In­ter­d­iszip­linäre Ta­gung: „Lieder, die Geschichte schreiben“

Marburg, 07.-09.03.2024

Deadline: 30.11.2023

Musikwissenschaftliches Institut, Philipps-Universität
Organisation: Dr. Maria Behrendt & Prof. Dr. Anne Holzmüller

Das Ringen um historische Deutungshoheiten ist derzeit zugespitzt wie selten zuvor. Wo unterschiedliche soziale und politische Gruppen die maximierten Potenziale des medialen Meinungsapparats zu nutzen wissen und wo das Bewusstsein über die imaginative, sprachlich und kulturell konstruierte Dimension von Geschichte (White 1987) sowie über die daraus zu schöpfenden Machtpotentiale im breiten gesellschaftlichen Bewusstsein verankert sind, gewinnt die Darstellung von Geschichte unmittelbar Brisanz. Doch selbstverständlich ist dieses meinungspolitische Ringen um Geschichtsbilder und historische Prozesse selbst kein Gegenwartsphänomen, sondern selbst historisch.
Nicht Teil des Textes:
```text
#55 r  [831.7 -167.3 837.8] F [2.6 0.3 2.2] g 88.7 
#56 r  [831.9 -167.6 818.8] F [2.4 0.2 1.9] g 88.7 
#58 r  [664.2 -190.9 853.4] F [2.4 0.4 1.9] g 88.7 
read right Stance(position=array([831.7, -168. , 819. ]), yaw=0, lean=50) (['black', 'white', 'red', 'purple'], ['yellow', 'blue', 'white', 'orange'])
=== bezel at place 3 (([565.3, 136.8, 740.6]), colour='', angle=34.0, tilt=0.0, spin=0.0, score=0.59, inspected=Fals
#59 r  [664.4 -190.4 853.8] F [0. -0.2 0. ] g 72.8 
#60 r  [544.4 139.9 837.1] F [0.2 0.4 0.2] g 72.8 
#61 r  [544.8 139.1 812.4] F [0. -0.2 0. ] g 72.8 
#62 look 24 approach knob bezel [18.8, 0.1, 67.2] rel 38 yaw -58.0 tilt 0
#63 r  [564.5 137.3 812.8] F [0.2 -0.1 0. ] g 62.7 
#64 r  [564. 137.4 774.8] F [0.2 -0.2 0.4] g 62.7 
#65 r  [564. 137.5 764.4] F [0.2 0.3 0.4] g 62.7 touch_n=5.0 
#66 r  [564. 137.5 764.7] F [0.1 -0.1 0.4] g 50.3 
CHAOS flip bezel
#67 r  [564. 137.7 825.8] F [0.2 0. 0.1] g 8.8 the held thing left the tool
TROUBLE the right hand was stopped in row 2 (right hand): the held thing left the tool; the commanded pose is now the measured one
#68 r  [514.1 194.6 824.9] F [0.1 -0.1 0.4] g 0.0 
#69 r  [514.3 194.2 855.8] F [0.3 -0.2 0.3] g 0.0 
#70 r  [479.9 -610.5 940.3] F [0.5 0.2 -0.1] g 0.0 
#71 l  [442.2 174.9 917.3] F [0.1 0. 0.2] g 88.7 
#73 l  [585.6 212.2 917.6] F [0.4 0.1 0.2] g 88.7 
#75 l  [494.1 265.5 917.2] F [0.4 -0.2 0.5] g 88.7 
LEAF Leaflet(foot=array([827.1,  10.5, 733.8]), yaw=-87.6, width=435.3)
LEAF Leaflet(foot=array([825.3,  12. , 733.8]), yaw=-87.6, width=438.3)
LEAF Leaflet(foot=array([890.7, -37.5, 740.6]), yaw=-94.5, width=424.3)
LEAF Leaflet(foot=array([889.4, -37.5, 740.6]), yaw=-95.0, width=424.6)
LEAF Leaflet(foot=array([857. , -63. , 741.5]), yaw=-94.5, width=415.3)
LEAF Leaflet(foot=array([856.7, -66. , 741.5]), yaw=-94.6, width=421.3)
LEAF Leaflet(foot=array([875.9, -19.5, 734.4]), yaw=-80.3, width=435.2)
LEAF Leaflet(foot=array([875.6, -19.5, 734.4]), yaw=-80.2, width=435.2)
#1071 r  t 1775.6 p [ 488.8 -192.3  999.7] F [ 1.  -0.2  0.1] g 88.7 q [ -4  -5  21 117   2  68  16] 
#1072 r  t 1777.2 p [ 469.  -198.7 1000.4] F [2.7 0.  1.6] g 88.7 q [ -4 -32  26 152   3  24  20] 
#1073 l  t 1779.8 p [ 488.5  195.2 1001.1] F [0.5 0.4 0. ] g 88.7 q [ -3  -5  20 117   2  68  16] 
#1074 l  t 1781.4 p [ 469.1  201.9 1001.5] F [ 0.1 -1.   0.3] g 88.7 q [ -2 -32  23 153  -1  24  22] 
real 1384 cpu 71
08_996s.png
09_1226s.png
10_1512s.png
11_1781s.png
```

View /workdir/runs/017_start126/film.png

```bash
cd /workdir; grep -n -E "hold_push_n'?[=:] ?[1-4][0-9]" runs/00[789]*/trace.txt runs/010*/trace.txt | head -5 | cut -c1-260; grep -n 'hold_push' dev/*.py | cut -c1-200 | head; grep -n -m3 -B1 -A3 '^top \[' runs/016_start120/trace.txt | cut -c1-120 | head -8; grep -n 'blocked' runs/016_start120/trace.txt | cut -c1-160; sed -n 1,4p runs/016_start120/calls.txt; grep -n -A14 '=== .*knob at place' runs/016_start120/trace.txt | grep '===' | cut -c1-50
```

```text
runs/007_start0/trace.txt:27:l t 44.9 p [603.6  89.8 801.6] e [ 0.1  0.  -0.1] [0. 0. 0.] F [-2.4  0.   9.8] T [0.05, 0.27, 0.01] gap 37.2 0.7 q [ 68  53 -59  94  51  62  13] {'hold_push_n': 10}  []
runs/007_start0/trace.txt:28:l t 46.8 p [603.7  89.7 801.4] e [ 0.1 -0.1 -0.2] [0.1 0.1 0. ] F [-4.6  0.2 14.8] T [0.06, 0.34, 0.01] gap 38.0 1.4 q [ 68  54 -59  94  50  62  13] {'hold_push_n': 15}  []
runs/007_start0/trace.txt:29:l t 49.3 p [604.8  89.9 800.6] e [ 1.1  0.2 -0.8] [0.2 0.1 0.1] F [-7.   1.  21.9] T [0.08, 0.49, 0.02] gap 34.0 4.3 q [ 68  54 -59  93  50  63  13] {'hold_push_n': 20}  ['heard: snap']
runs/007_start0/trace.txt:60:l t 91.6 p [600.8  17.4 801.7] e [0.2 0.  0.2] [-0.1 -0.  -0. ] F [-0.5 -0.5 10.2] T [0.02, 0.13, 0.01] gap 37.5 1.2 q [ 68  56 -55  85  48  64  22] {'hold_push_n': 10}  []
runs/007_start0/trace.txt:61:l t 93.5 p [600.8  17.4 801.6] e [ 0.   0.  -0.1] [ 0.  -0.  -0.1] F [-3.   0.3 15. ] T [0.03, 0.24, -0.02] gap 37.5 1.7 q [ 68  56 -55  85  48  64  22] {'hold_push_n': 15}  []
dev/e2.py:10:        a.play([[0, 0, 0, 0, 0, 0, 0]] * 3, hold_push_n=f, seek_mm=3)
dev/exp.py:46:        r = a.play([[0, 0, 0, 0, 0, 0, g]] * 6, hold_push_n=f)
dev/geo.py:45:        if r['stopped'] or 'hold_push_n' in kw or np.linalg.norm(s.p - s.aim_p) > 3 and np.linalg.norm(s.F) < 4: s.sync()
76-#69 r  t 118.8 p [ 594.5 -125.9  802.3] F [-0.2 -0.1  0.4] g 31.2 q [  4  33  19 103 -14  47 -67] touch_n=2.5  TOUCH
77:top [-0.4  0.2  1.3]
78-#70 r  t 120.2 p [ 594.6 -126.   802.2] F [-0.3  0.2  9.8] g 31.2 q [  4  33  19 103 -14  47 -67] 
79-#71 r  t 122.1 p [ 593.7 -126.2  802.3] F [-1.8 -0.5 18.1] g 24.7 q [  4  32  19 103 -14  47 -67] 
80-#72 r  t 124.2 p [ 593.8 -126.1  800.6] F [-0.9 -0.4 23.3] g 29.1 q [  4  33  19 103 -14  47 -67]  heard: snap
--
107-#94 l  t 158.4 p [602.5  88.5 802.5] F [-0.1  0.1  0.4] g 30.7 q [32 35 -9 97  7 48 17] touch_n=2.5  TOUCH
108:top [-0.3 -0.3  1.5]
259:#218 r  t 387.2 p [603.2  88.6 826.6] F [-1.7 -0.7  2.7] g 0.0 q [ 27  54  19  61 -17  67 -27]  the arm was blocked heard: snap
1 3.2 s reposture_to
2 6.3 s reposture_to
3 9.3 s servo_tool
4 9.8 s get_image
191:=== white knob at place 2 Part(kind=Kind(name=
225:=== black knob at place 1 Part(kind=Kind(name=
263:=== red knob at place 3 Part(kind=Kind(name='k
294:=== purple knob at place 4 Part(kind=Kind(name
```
Kunst und (Alltags-)Kultur waren schon immer ganz entscheidende Akteure in diesen Aushandlungsprozessen, in denen es um die Legitimation von Machtansprüchen ebenso wie um politischen Protest, um die Performanz kultureller oder nationaler Zugehörigkeit ebenso wie um nostalgische Unterhaltung oder das Aufrufen historischer ‚Stimmungen‘ geht.
Für das Lied mit seinen viralen, d.h. hochgradig beweglichen und ansteckenden Qualitäten, gilt und galt das immer schon in besonderem Maße. Unsere interdisziplinäre Tagung „Lieder, die Geschichte schreiben“ widmet sich in historisch wie systematisch bewusst breit angelegtem Zuschnitt den vielfältigen Potenzialen von Liedern, Geschichte aufzuzeichnen, darzustellen, zu verbreiten oder auch selbst zu beeinflussen und zu verändern.

Unsere Tagung geht davon, dass Lieder in mehrfacher Hinsicht das Potenzial haben, „Geschichte zu schreiben“: (1) Sie transportieren bestimmte Geschichtsbilder, Narrative und Deutungen, die zur Imagination und Konstitution von Geschichte beitragen (Maus 1991, White 1987), sowohl als rückblickende Historisierung als auch als vorausschauende Modellierung von Geschichtsversionen; (2) sie können als Ausdruck ihres Mobilisierungspotentials unmittelbar Einfluss auf das Zeitgeschehen nehmen, wobei der Verbund von Musik und Text in der kleinen Form nicht nur zur agitativen Durchschlagskraft, sondern auch zur Sloganisierung, Verkürzung und Verzerrung der Inhalte führen kann (Tucker 2008); (3) und sie können als besonders nachhaltige ‚Zeitreisende‘ von immer neuen, wechselnden historischen Kontexten geprägt werden und so selbst zum Aufschreibemedium historischen Wandels in der Zeit werden.

Mögliche Vortragsthemen können sich in folgenden Kategorien bewegen, sind aber nicht auf diese begrenzt:

  • Lieder, die Vergangenheit oder historische Prozesse narrativieren und vermitteln (Geschichtsballade, Friedenslieder, Hymnen, nostalgische Folksongs, koloniale Geschichtsbilder im Lied, etc.)
  • Lieder, die sich auf textlicher oder musikalischer Ebene einer historisierenden Ästhetik bedienen (Mittelalterrock, Sea Shanties, Zitate, Folkloreanleihen im Folkrock und im New Age)
  • Lieder, die historische Entwicklungen angestoßen oder beeinflusst haben (politisches Lied, Protestsongs, nachträglich politisierte Lieder wie “Somewhere over the Rainbow”)
  • Lieder, die als stabile Einheit oder Rekombination von Musik und Text (Kontrafaktur, Parodie) durch die Geschichte wandern und sich so immer wieder unterschiedlichen historischen Situationen einschreiben („Bella Ciao”, „Innsbruck ich muss Dich lassen”, „Die Gedanken sind frei“)

Abstracts von 250 Wörtern sind bis zum 30.11. an maria.behrendt@uni-marburg.de zu senden. Die
Benachrichtigung über die Annahme erfolgt bis spätestens 15.12.